As detailed in Monday’s edition, the interest rate hike we saw today was already priced into the market.

This is why you are not seeing higher interest rates today, even though the Fed raised rates 25bps.

 

Fed Coffee Corner: Summary of July Fed Meeting & Market Implications ☕️

In their statement today, the Fed raised interest rates by 25bps - the highest in twenty-two years. They have now raised interest rates 5.25% since March of 2022.

Immediate effect on rate hike

By the end of the press conference, the MBS market was up nearly 25bps.

Why is that?

As I said on Monday, the MBS market already priced in this 25bps hike - we all knew it was coming.

However, the reason it came down is that the Fed’s statements were not nearly as hawkish as they were in June.

As detailed below, the statements made were all focused on the upcoming data we will receive before the September meeting.

Whereas last meeting, they told us with near certainty that more rate hikes were coming.

Since the upcoming mortgage interest rates are “data-dependent” there is not much movement in mortgage-backed securities. The Fed basically told traders to hold the line until the next few reports are released.

Fed Press Conference

Jerome Powell continues to emphasize that the Fed is “data-dependent”. He repeatedly pointed us to the following data to continue to watch:

  • Low unemployment / tight labor market

  • Moderate growth in the economy

  • Slowed consumer spending

These factors are why the Fed is not pausing rate hikes. Unemployment remains low, and inflation has not come down far enough to warrant a pause in rates.

Are additional rate hikes on the way?

Maybe.

The good news is that we have a slight break from Fed monetary manipulation - the next time we will see Powell in front of the mic is eight weeks from now at the next meeting - September 20th.

In that time we have four large data points that the Fed will look at to determine what they will do in the Fall:

  1. July Jobs Report - Aug 4th

  2. July CPI Print - Aug 10th

  3. August Jobs Report - Sep 1st

  4. August CPI Print - Sep 13th

If these reports show that the economy, consumer spending, and the job market have continued to slow, there will not be rate hikes.

If there are outlier data, such as a hotter-than-expected CPI or higher-than-expected jobs report (as we saw a few weeks ago from ADP) it could lead the Fed to continue to raise rates.

One thing we know for sure - rates are not going to be cut. 

Powell emphasized this point again in today’s meeting - they have no expectation that rates will be cut this year.
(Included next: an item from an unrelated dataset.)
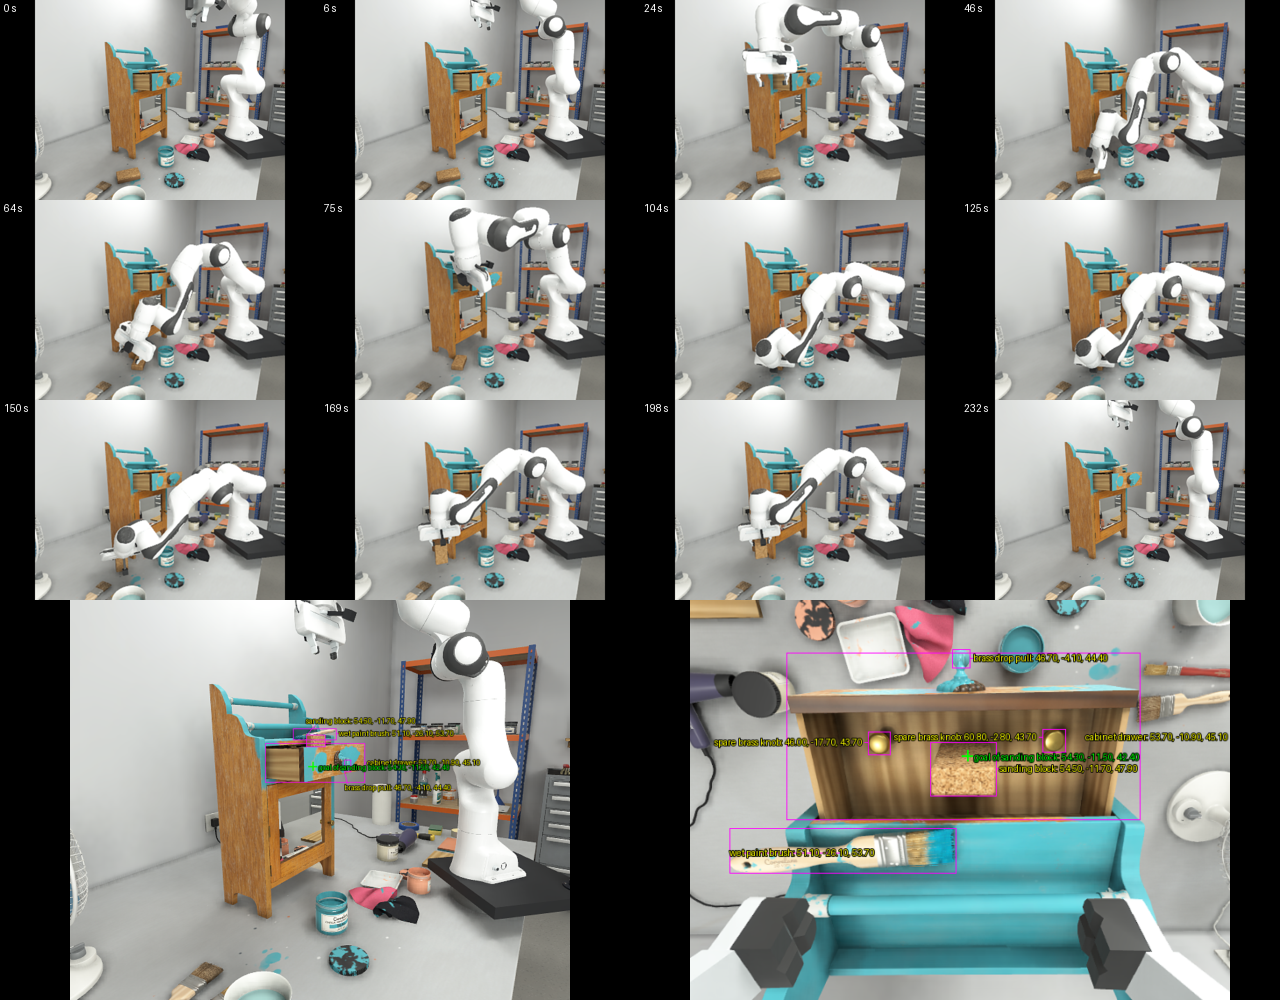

At best, we would see rates getting up Q1 or Q2 of next year.

They want to be sure that inflation comes down to a sustainable level.

What does it mean for mortgage rates and your clients?

This is going to be all over social media and your clients will inevitably send it to you. But, clients are not going to wake up tomorrow and see rates at 7.5%.

The market is going to stay flat through the end of the month because all of this was already priced in.

The next time we are going to see mortgage rates change for clients is August 4th - when the July Jobs report is released.

If you have clients out looking - they should not see huge changes in their preapprovals.

My opinion

This is the meeting we should have had in June.

As I said in the previous Fed Coffee Corner the pause in June was a complete waste of time. We knew that there was only going to be one significant piece of data before today’s meeting - June CPI.

As Powell said himself, that was only one piece of the puzzle and not enough to move the needle - so why did we waste 5 weeks to raise rates? If we had just raised interest rates last month we would be in the same position as today.

The Fed is not telling us anything we do not already know, which is why you are seeing a lack of movement in the interest rates today.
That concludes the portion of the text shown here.